Jill Barber returns to the East Coast to headline at the Halifax Jazz Festival.

Even in French, Jill Barber’s voice is unmistakable.

“J’espere qu’ils m’ont compris,” shares the sultry chanteuse over the phone from Quebec where she and her band are touring in support of her fourth studio album, Mischievous Moon.

It means: I hope they understand me. “I do about half of my talking on-stage in French these days,” she explains. “I really hope that they understand me.”

She’s been trying hard to master the language. “As a Canadian, I was ashamed not to speak both official languages,” she explains. “And I love the way that French rolls off the tongue. It is romantic and sensual and it is a pleasure to sing.”
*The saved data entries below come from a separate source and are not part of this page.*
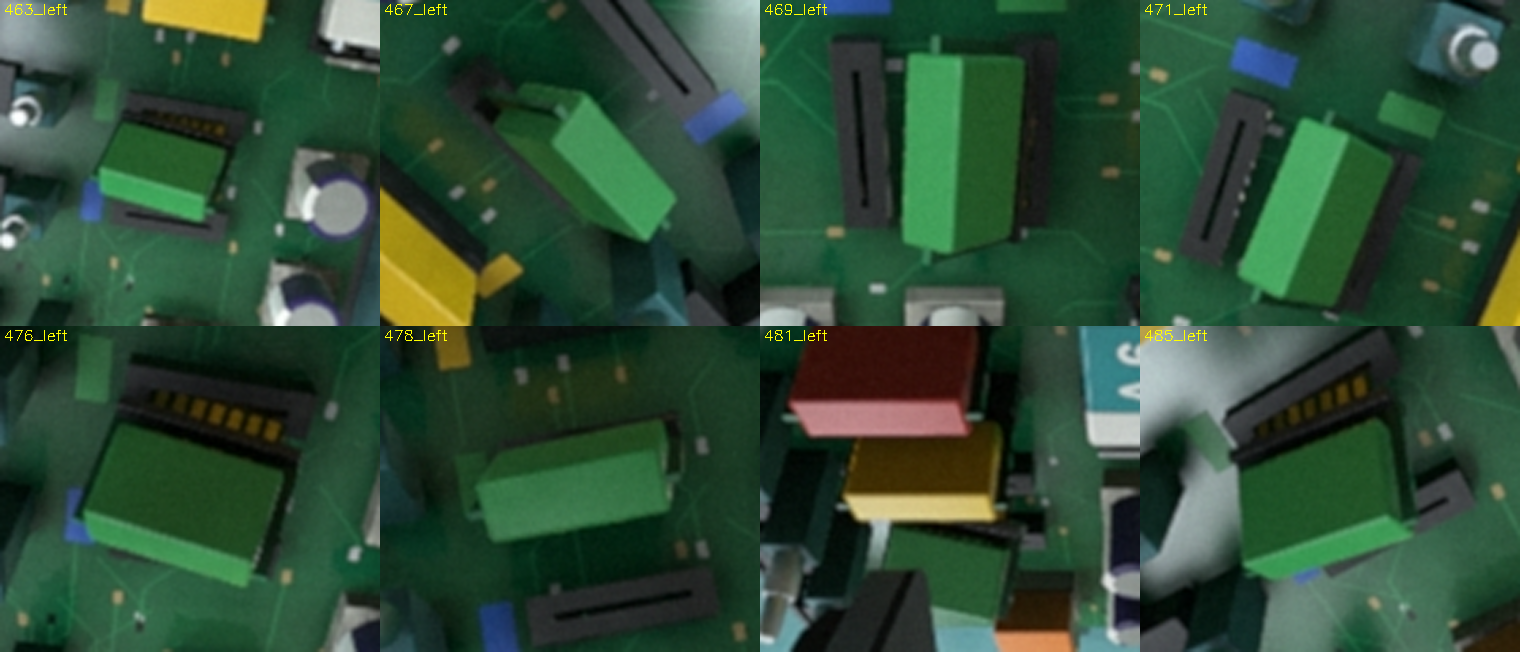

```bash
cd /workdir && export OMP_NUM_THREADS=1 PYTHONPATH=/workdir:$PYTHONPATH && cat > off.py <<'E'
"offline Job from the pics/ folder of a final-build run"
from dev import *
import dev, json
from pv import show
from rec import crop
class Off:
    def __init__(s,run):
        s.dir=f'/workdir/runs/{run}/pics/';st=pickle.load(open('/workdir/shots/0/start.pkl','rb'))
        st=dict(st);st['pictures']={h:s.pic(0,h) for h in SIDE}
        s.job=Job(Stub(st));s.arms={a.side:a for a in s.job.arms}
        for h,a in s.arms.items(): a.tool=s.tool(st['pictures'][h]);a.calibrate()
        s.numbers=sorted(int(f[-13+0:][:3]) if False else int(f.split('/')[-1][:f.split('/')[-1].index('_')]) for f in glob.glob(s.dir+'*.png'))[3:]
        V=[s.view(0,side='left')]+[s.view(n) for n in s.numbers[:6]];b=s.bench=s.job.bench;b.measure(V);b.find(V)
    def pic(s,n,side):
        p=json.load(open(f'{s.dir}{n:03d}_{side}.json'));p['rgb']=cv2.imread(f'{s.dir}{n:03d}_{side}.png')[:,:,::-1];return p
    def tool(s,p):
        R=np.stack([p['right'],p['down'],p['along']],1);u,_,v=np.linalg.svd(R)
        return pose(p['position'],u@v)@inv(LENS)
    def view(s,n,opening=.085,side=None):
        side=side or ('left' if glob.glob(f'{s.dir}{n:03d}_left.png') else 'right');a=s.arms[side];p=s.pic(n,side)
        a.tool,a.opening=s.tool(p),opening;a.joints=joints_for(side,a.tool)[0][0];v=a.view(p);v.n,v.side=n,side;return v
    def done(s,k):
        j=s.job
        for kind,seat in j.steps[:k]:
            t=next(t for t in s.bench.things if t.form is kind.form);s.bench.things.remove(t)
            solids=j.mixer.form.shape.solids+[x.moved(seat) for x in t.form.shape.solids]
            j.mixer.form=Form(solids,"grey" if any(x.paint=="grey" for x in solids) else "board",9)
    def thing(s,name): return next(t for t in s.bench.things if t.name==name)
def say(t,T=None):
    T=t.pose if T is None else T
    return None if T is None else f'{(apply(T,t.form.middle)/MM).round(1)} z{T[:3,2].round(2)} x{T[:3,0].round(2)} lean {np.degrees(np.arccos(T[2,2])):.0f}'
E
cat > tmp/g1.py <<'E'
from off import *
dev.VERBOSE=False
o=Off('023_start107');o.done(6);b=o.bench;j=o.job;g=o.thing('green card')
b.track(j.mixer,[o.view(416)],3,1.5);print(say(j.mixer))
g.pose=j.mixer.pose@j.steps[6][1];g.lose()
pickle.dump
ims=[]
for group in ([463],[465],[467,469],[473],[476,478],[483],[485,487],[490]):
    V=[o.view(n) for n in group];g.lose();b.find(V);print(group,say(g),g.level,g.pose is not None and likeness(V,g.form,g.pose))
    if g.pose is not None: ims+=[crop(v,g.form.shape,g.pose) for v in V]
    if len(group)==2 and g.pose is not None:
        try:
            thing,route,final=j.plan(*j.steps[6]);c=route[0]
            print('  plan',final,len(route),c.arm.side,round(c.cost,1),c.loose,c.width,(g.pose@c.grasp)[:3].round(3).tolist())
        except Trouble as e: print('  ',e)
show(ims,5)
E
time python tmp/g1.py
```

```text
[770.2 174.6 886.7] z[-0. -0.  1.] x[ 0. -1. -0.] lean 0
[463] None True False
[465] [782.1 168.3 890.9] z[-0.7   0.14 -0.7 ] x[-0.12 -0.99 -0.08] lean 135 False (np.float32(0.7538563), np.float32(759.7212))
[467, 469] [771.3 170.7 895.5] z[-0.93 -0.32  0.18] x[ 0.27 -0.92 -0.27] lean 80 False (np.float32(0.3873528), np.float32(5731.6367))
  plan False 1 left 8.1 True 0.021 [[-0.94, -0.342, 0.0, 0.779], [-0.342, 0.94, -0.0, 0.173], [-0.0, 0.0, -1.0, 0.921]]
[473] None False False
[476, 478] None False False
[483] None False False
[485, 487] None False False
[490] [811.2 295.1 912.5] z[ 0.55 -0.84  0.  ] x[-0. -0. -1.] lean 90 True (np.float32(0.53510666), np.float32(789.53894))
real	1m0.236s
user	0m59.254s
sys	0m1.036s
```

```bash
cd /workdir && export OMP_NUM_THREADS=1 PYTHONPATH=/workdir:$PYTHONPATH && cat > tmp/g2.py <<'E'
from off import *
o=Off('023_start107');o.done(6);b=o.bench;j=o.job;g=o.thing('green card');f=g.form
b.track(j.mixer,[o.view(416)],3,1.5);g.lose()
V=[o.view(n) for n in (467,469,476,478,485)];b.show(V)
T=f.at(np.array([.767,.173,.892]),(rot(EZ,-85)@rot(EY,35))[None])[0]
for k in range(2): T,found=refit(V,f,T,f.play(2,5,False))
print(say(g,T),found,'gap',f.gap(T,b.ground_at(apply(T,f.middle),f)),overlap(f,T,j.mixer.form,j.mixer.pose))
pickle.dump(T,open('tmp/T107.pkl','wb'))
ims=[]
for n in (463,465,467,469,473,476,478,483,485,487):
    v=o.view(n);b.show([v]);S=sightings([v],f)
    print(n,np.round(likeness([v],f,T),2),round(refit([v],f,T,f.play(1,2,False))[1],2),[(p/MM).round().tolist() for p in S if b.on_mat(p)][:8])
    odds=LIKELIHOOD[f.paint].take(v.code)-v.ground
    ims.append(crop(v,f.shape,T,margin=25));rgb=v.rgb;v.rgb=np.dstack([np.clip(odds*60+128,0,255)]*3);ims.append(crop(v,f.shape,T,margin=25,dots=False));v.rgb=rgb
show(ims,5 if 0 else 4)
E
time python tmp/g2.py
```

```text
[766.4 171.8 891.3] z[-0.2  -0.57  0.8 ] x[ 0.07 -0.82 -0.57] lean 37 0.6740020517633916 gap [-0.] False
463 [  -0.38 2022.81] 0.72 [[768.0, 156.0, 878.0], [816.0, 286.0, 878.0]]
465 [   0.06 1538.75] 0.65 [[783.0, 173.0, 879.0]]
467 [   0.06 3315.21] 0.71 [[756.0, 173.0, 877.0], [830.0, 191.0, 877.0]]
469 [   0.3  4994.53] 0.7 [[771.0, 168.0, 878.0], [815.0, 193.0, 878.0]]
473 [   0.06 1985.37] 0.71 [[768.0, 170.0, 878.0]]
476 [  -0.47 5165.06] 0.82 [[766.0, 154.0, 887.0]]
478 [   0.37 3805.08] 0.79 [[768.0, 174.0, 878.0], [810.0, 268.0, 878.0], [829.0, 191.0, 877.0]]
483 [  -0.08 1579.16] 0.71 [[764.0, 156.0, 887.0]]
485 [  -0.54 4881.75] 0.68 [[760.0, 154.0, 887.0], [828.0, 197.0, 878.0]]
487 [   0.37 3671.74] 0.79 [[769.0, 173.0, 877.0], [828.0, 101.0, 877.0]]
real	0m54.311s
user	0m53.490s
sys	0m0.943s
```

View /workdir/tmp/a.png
Judging by the response, Barber’s recent linguistic lessons appear to have hit home with audiences across Québec. “They have taken me in as one of their own,” she says.

And Haligonians will rediscover Barber on July 11, when she headlines at the Halifax Jazz Festival, playing the main-stage tent on the waterfront. Originally from Ontario, Barber now lives in British Columbia but called Halifax home for many years.

In intimate shows around Halifax from 2002 to 2008, local music lovers saw her evolve from a rootsy/folksy charmer to a sultry jazz diva. She’s hit her stride with “Dis Moi/Tell Me” the first single from Mischievous Moon. “We released both a French and English version of the same song as a sort of homage to les deux solitudes,” she says.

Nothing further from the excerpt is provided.